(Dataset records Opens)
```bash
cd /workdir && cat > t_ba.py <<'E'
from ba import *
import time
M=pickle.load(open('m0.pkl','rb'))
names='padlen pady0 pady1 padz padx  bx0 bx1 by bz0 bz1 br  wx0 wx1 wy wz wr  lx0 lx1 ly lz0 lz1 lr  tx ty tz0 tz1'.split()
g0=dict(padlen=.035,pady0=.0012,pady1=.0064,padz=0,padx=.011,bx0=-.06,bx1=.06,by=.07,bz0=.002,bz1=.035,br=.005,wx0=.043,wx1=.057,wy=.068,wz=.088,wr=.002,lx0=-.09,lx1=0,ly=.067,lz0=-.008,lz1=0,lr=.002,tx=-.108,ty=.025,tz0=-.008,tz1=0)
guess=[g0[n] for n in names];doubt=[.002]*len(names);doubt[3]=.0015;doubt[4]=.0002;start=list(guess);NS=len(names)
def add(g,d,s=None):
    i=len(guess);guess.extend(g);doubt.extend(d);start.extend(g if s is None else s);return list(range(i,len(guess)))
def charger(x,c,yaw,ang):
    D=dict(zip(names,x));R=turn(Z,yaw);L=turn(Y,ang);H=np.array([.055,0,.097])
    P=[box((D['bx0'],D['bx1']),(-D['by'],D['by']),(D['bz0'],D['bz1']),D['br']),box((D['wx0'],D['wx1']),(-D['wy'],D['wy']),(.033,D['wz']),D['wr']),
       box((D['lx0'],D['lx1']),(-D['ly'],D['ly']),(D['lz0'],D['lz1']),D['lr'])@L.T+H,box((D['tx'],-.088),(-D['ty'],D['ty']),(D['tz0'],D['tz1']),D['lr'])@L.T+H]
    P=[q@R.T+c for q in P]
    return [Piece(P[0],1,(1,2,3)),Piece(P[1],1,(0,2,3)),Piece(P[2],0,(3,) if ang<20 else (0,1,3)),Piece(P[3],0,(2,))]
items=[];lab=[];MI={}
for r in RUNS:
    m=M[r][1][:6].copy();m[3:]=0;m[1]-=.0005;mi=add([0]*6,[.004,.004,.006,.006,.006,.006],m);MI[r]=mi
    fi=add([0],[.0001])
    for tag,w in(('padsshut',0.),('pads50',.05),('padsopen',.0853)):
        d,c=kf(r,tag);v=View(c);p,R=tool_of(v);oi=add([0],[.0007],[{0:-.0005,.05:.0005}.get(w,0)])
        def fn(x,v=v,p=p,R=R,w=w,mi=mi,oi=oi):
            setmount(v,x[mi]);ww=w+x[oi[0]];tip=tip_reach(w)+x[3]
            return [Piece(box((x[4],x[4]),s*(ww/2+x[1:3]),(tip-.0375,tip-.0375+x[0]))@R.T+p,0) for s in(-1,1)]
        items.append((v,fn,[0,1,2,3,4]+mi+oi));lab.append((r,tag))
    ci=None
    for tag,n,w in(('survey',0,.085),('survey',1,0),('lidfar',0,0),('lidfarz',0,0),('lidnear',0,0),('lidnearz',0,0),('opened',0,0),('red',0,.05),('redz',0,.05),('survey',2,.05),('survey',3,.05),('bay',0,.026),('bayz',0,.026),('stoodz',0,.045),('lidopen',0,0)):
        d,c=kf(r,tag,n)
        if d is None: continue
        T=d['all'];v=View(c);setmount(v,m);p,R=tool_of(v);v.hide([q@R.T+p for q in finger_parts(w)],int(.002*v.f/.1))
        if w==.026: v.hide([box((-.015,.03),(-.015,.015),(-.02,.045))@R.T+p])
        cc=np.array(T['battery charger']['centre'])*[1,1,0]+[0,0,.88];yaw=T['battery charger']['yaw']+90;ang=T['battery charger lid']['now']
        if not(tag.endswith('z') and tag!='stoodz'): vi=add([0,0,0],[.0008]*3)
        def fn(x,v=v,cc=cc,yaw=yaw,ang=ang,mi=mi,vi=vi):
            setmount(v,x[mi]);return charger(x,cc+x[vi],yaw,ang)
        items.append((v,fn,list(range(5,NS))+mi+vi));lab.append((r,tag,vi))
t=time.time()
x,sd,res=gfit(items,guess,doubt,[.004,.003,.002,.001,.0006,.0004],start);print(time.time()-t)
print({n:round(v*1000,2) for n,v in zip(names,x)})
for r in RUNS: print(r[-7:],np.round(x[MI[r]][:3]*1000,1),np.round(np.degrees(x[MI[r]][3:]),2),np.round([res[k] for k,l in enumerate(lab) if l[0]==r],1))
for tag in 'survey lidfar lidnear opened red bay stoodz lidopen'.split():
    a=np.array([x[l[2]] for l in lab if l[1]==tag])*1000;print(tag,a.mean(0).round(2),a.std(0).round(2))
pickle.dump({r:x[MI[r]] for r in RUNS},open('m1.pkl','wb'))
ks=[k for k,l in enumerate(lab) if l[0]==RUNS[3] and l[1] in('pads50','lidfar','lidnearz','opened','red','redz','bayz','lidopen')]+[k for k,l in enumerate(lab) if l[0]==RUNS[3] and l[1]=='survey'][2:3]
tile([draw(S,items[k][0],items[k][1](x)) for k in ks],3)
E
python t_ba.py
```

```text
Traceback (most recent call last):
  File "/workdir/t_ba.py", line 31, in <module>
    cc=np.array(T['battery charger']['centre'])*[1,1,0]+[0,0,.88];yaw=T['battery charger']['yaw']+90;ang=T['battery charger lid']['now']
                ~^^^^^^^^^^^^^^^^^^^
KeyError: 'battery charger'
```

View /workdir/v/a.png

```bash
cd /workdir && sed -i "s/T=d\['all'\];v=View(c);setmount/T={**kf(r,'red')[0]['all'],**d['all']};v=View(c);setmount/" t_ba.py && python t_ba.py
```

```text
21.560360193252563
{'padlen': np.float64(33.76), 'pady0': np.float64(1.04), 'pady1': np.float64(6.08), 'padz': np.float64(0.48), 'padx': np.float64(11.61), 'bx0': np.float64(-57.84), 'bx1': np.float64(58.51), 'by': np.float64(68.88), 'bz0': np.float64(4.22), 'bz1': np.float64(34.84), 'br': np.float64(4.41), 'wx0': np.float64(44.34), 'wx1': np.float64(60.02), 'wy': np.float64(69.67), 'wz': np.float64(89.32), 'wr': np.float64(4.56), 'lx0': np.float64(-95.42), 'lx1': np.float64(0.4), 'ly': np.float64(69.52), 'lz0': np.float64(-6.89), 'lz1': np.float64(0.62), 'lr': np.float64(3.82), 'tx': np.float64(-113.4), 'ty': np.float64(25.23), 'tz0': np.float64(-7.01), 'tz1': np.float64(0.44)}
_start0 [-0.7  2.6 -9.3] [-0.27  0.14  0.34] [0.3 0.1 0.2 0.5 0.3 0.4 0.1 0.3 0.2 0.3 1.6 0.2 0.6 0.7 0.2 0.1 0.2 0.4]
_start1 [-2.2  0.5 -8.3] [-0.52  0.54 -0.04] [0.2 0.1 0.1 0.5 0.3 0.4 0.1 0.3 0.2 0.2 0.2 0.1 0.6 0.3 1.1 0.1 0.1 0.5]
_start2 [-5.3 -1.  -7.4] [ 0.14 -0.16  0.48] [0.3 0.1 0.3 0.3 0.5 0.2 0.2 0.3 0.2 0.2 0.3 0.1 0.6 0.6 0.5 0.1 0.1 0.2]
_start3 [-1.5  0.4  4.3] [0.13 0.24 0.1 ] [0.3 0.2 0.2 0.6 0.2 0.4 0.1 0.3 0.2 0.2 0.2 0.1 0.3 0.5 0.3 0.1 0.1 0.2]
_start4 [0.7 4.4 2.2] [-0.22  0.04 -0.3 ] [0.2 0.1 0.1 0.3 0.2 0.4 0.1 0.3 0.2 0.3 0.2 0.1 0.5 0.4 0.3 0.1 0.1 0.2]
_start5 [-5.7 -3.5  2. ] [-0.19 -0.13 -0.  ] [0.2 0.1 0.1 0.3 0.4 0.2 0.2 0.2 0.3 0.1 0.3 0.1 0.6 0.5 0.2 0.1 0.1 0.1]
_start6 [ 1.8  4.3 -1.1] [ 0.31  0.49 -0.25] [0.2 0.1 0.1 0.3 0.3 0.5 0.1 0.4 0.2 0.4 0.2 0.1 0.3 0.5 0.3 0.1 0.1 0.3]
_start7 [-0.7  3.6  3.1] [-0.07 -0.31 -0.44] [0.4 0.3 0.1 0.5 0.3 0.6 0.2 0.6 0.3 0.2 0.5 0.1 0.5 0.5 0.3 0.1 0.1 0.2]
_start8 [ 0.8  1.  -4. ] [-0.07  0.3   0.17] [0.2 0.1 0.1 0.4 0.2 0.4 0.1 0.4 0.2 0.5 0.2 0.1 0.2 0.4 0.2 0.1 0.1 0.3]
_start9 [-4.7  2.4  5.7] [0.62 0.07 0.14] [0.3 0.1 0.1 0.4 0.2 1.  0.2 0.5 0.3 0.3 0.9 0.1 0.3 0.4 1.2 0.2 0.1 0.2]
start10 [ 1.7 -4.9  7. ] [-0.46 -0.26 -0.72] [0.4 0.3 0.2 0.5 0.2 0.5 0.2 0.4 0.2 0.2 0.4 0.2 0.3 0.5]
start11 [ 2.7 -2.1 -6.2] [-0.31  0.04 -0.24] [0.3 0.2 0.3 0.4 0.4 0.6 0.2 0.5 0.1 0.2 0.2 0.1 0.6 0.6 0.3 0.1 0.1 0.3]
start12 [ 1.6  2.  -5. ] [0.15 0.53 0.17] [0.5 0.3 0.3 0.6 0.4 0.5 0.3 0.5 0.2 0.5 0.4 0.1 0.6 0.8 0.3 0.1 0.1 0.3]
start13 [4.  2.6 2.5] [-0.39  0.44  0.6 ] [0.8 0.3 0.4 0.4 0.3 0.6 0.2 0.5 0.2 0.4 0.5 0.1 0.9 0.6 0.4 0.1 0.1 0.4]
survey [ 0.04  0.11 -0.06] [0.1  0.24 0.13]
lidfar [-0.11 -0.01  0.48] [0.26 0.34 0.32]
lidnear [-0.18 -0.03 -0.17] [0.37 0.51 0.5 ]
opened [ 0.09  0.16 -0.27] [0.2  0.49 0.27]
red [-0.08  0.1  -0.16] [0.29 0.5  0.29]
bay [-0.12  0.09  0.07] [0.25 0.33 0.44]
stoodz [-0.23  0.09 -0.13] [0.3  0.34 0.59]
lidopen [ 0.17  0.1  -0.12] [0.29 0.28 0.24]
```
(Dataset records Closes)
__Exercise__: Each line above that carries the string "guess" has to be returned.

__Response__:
guess=[g0[n] for n in names];doubt=[.002]*len(names);doubt[3]=.0015;doubt[4]=.0002;start=list(guess);NS=len(names)
    i=len(guess);guess.extend(g);doubt.extend(d);start.extend(g if s is None else s);return list(range(i,len(guess)))
x,sd,res=gfit(items,guess,doubt,[.004,.003,.002,.001,.0006,.0004],start);print(time.time()-t)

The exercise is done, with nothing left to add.